[Gossip-dev] Nokia released Mission Control
Martyn Russell
martyn at imendio.com
Sun Mar 11 19:13:38 CET 2007
Xavier Claessens wrote:
> On dim, 2007-03-11 at 16:14 +0000, Martyn Russell wrote:
>> Xavier Claessens wrote:
>>> On dim, 2007-03-11 at 11:34 +0100, Tomasz Sterna wrote:
>>>> I'm no big fan of telepathy. It's nice, yes.
>>>> But it also bounds us. We cannot do and experiment with things that
>>>> telepathy does not handle (yet). It also depends us hardly on something
>>>> we don't fully control.
>>> We depend on Gtk, should be recode it to be sure to fully control it?
>> That's a really bad comparison. What Tomasz is saying, is basically he
>> can take Gossip and install it stand alone on his machine - he KNOWS he
>> will need dependencies like GTK+ etc, but that comes for free in 99.99%
>> of the cases, having Telepathy doesn't and that is quite important to
>> remember here. If Telepathy was part of Gnome and could easily be used
>> on other Operating Systems, then I think it would make the transition
>> and idea more comfortable for everyone. At the end of the day users want
>> to just install one thing, not a list of things. This is something the
>> developer/maintainer has to consider in such situations.
>
> Users don't care about installing application, distributions do.
Actually, both do. Distributions care, but are willing to put a lot of
effort into getting packages working. Users expect things to just work
when they install them or they give up - and I know for sure that if
they find they have to install another 10 packages for a simple Jabber
client, they will be put off in some cases. Oh and user's DO care about
installing applications, because when they do do it, even if it is a
rare occasion, they want it to be fast, error free and to just work (TM).
> Telepathy won't be installed by default if it's not used by the desktop,
> and you say desktop won't use if it's not installed by default...
>
> I think telepathy will be installed in all systems if we use it.
>
>>> Do
>>> one think but do it well, gossip is an IM client not an IM protocol
>>> backend. I totally convinced that telepathy is THE solution for all IM
>>> UI.
>> Actually, that is wrong. Currently Gossip is an IM client with an IM
>> backend and support for integration with an IM subsystem.
>>
>>>> Gossip is a nice Jabber (XMPP in future maybe) client. One of the
>>>> nicest. Dropping backend support in favor of telepathy would make it
>>>> just another telepathy frontend.
>>> No, gossip is yet-another-jabber-client with nothing really special,
>>> moving to telepathy opens the door to a new world of desktop integration
>>> and would make gossip really interesting.

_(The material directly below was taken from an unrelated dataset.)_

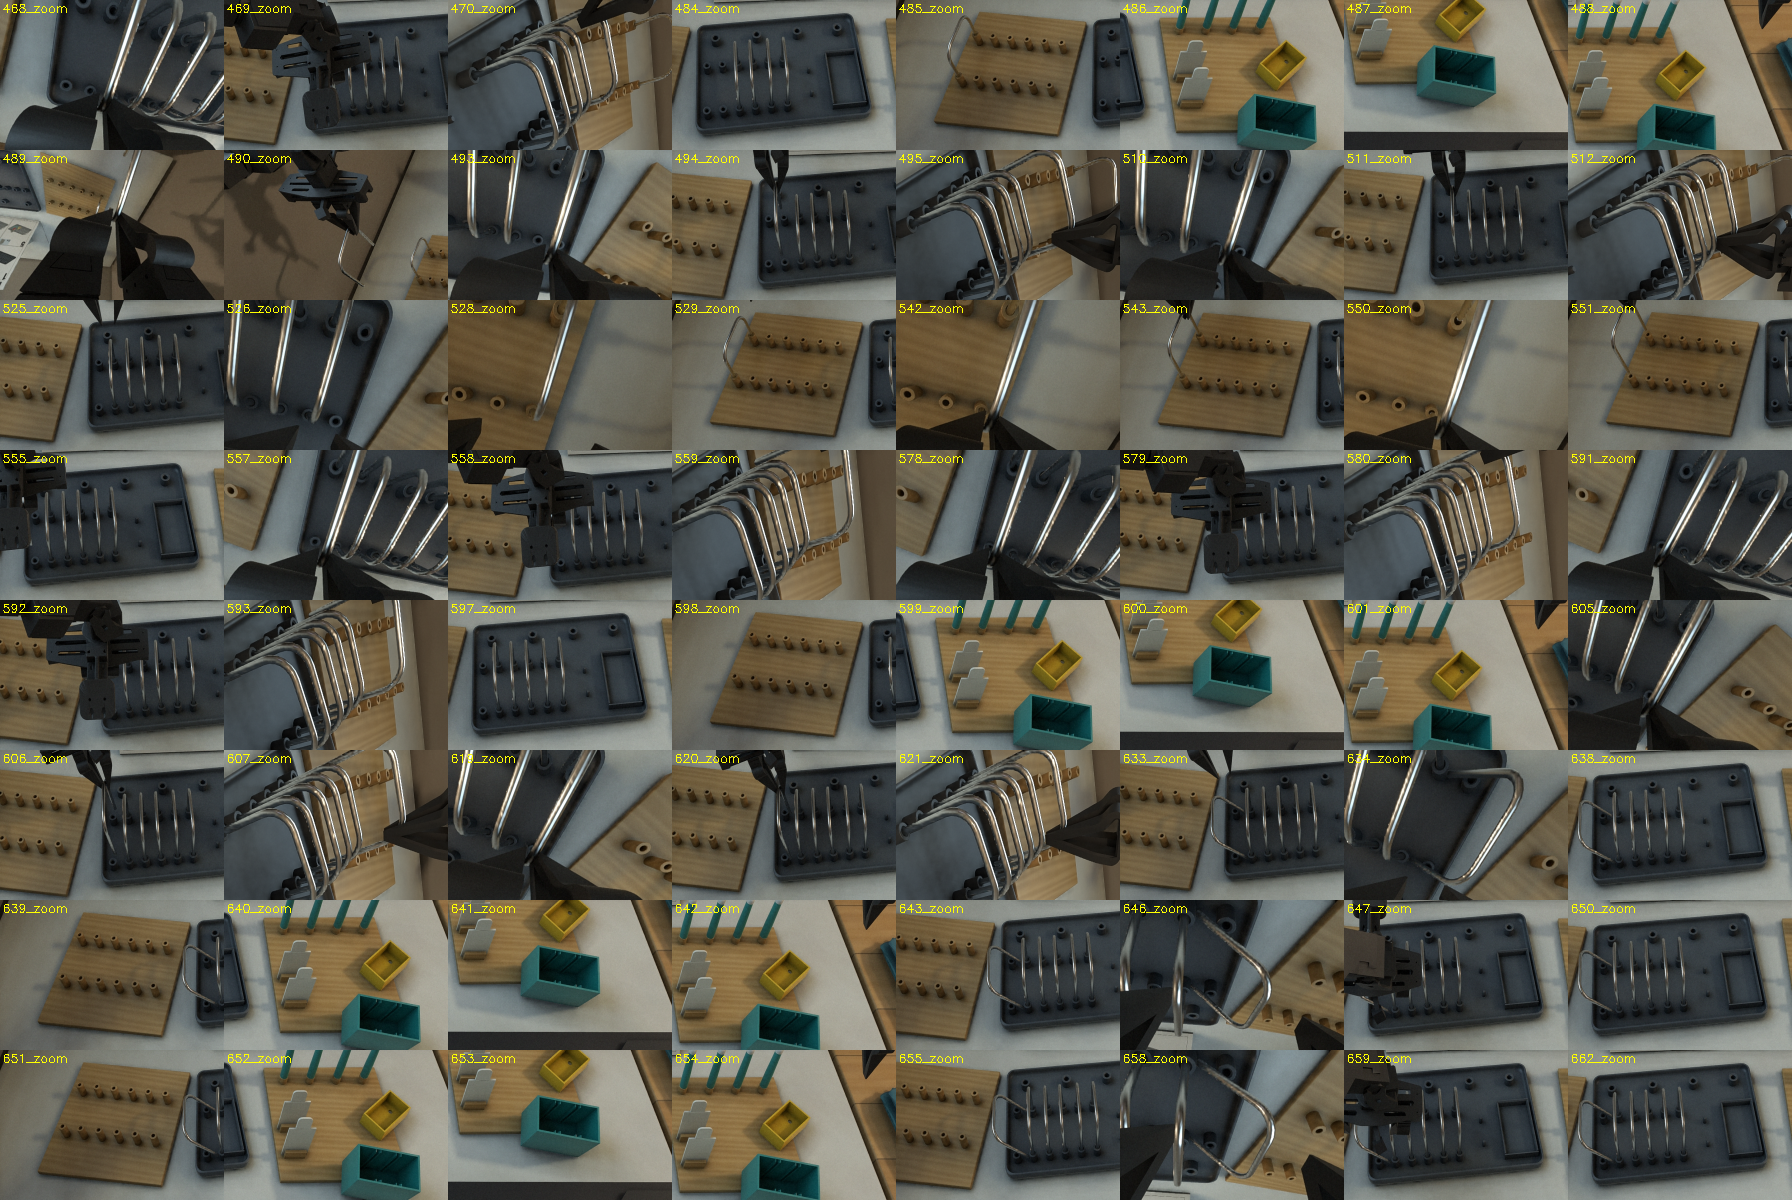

>> I'm sorry Xavier, but I have to agree with Mikael here. That is a bit of
>> a kick in the bollocks. If you feel that way about Gossip, why work on
>> it? Why work on it in the first place if it is the same as all the rest?
>> I am sure you don't agree with that comment especially with all the hard
>> work you have put in.
>
> Gossip is a jabber client like others. It has a better UI/code
> quality/design/fun than all others clients, but it's still just a jabber
> client... With telepathy and MC we can do much more and integrate IM in
> the desktop.
Some people only want a Jabber client. I think you need to understand
that. Currently we have:
- Gossip + Tested and more functional backend.
- Gossip + New slightly tested and less functional backend.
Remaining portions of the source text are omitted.